Personal information | |
---|---|
Born | December 26, 1923[1] Windsor, Ontario, Canada |
Died | May 20, 1981 57)[1] | (aged
Education | Assumption College, BA 1949 |
Height | 6 ft 3 in (191 cm)[2] |
Weight | 175 lb (79 kg)[2] |
Sport | |
Sport | Basketball, Baseball, Football |
Early life and education
Thomas grew up in Windsor, Ontario, Canada. He was a fifth-generation Canadian whose ancestry can be traced to enslaved Africans fleeing North Carolina and Barbadian immigrants.[3] His parents were Charles Fred Thomas and Edith May Thomas.

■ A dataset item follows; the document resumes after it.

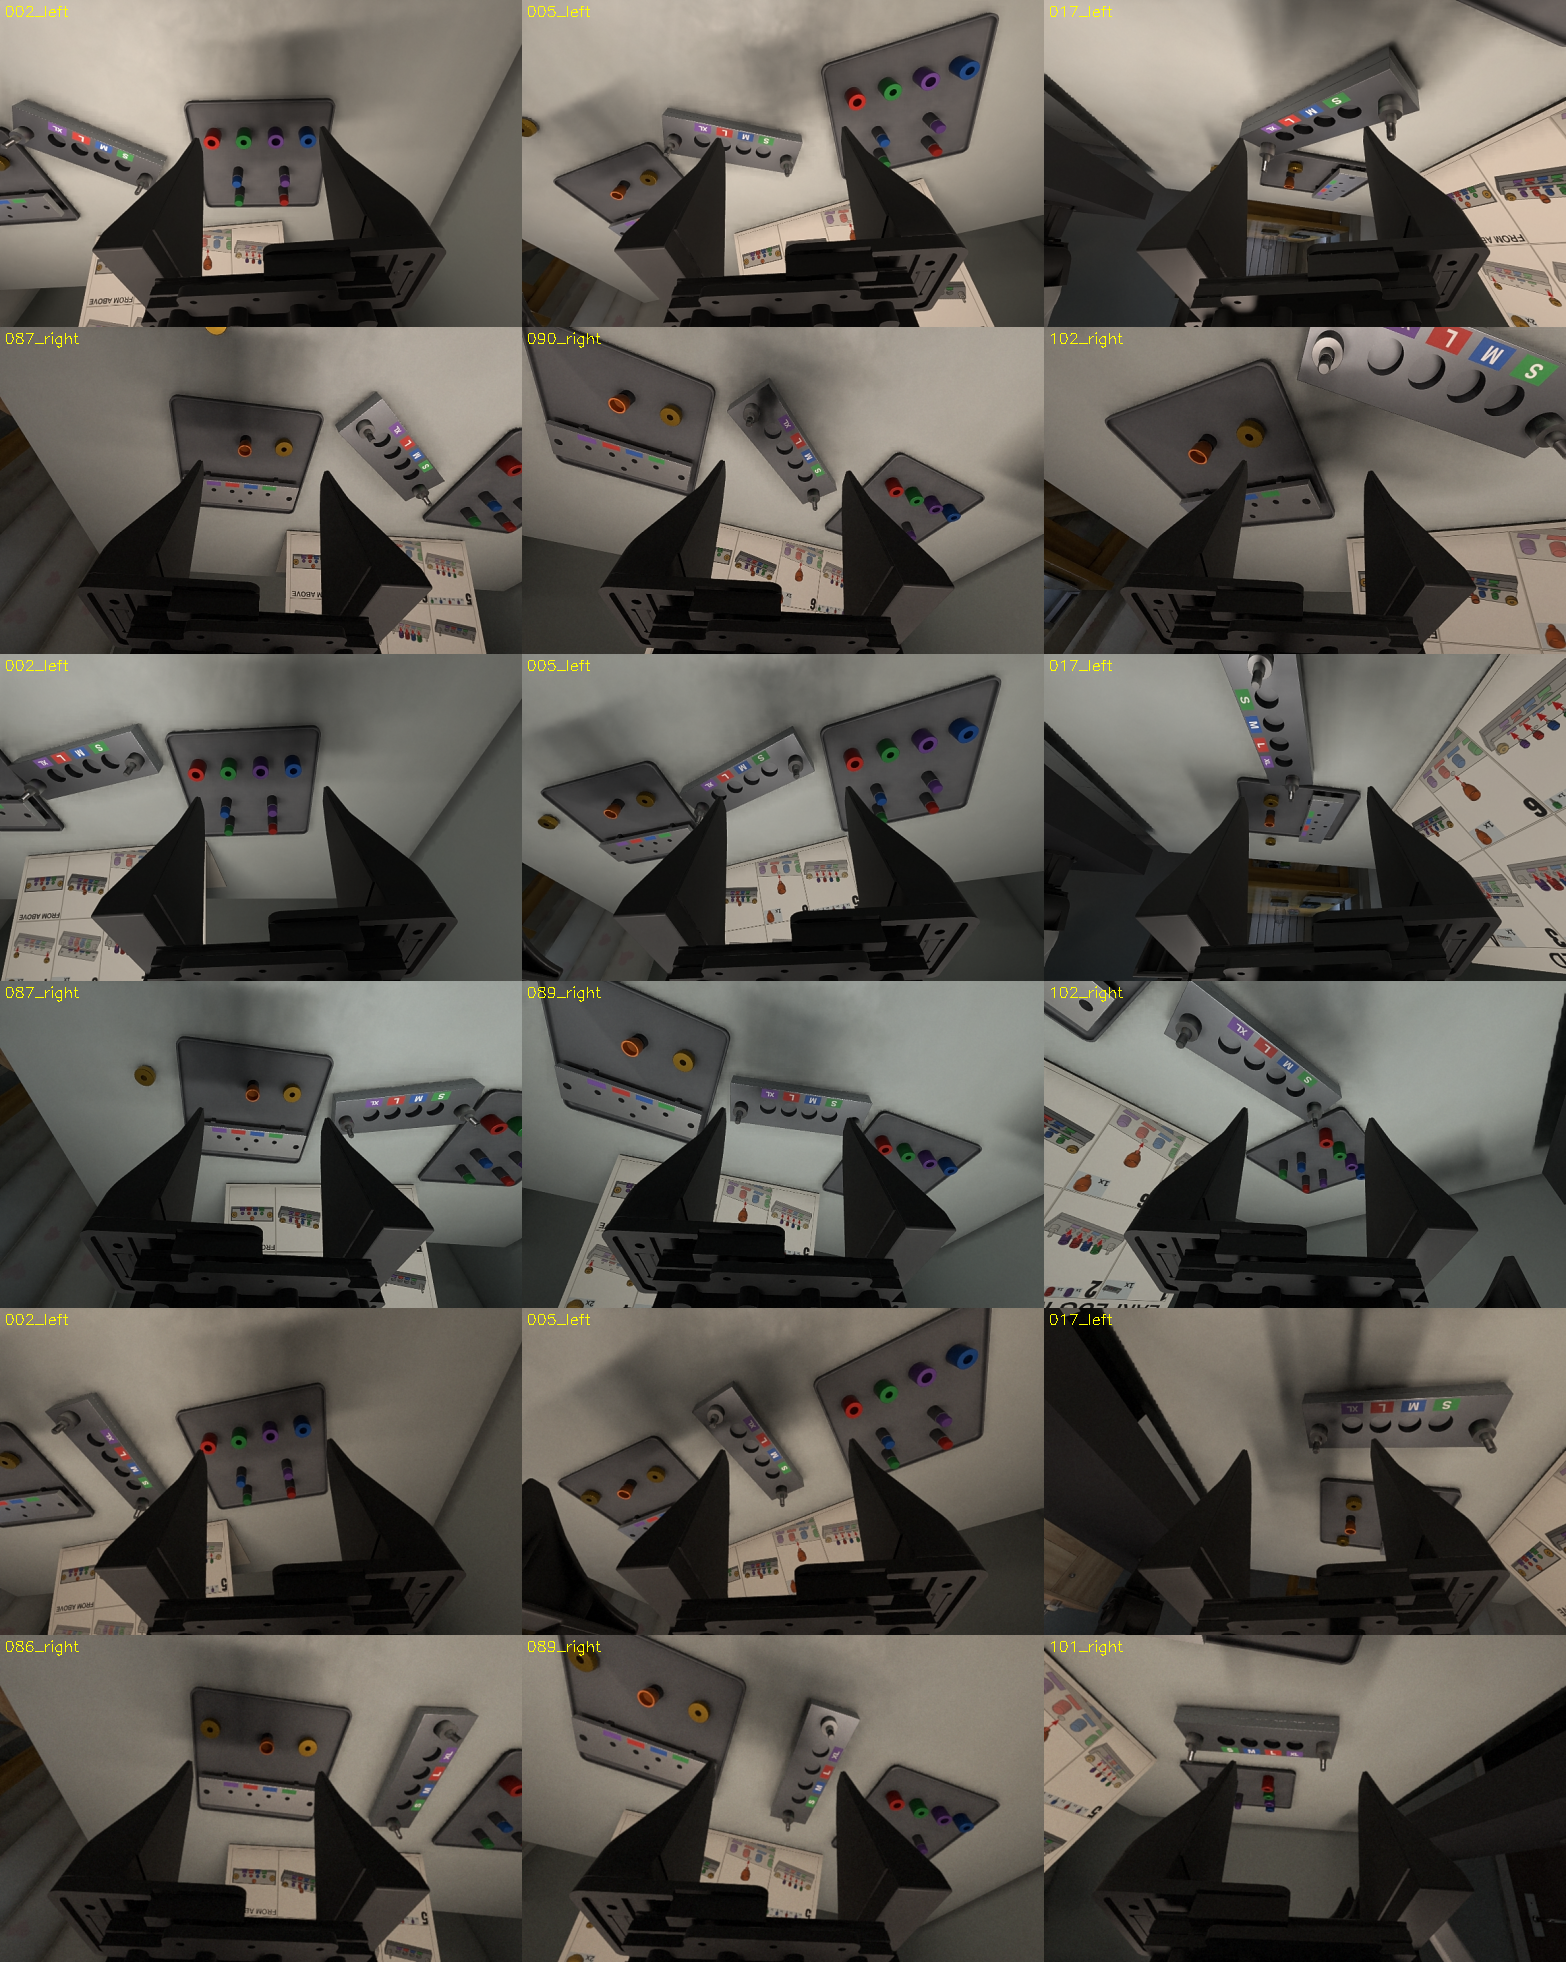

He had seven siblings; one brother and six sisters.[lower-alpha 1][4] He was the second oldest and his athletic prowess let him excel at many sports. He attended high school at the J. C. Patterson Collegiate Institute in Windsor, beginning in the late 1930s.[2] He was a football and track star there, competing in hurdles, high jump, sprints, long jump and triple jump.[1] He also led the basketball team to a provincial championship, beating Ottawa Glebe Collegiate in Toronto for the All-Ontario Basketball Title.[1]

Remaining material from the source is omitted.